Kershaw Leonard has released its annual Cost of Living report, the sixth installment of the paper. After comparing the UAE market in mid-2008 to the California gold rush of the 1800s, the Dubai-based recruitment and HR consultancy has said that the market in 2009 now resembles 'survival of the fittest'. With housing costs having spiralled in 2008, the study looks at what the decline in prices has meant for the UAE's emirates.
'Out of all the cities of the UAE, it is within Dubai that some of the biggest changes have taken place,' the report says.
'Yet, some of the most interesting observations of this year's report are the increasing differences between Dubai and Abu Dhabi, and what some see as an increasing divide between the two cities.'
The report notes that inflation, fuelled primarily by the ever-increasing property bubble, reached over 12% - according to official figures - at the market's peak in 2008, although the 2008 report suggested the actual figure to be nearer 20%. One effect of the turnaround in the market has been to lower these figures.
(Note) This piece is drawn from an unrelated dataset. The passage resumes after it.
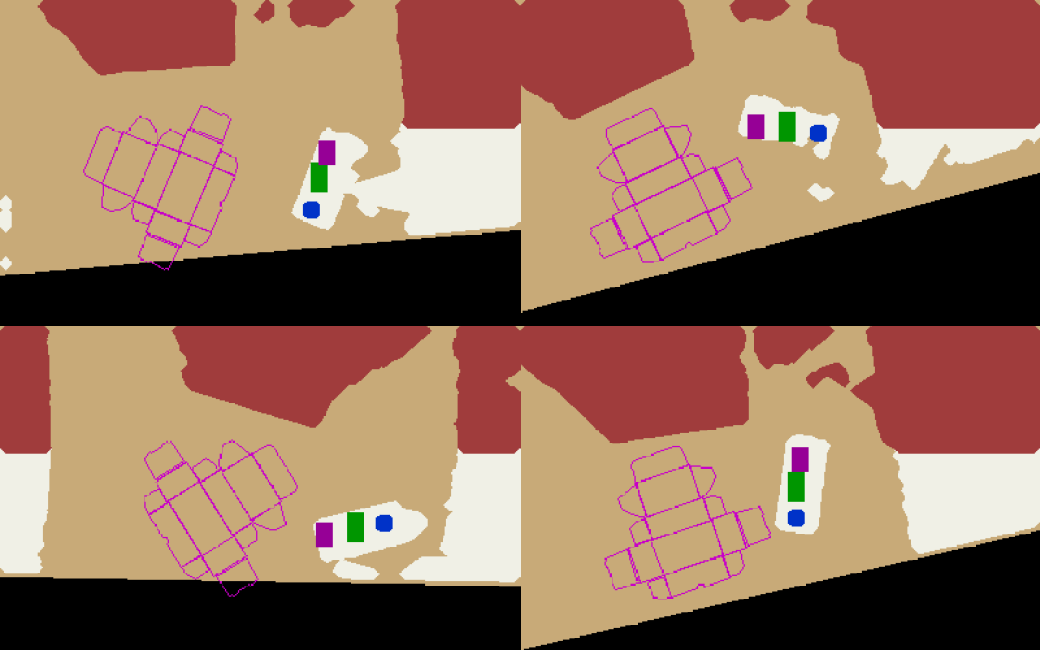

The turnaround has been most strongly felt in the real estate sector. With mushrooming rental rates across Dubai overheating the market and pushing people to consider buying their property, the steep decline in prices post Q3 2008 has had a comprehensive effect on the city.
Rental slides
Citing comparison tables of different unit types and locations from April 2008, September 2008, April's Rera index and September 2009, the report notes that: 'The rent on a studio apartment in Dubai Marina might now be 53% less than in September 2008, and a two-bedroom apartment in International City 48% less. In terms of villas, the rent on a three-bedroom in the Springs is around 44% less than one might have paid one year ago, and a five-bedroom on Jumeirah Palm, 22% less.'
Conversely Abu Dhabi had continued to witness increases: 'Rental prices are not only on the increase from last September, but in some cases are considerably higher - 36% for a studio flat on the Airport Road, or 20% for a one-bedroom apartment on Muroor Road, for example. This is not discounting the fact that, unlike Dubai, there is still significant undersupply in the capital.'
The undersupply is highlighted by the inclusion of figures showing that, while 362,000 units will be needed in Abu Dhabi in 2010, only 340,000 will be available. Dubai, on the other hand, will see an oversupply of approximately 30,000 units in 2010. This oversupply has affected purchase prices accordingly, with the cost of a studio in Old Town falling by 36.8% compared to last September, and the price of a three-bedroom villa, both in the Springs and on the Palm dropping by approximately 50%.
Looking ahead
Looking ahead, the report finds that, although a reported $582bn worth of real estate and infrastructure projects have been put on hold or cancelled in Dubai, a further $700bn worth are ongoing throughout the UAE.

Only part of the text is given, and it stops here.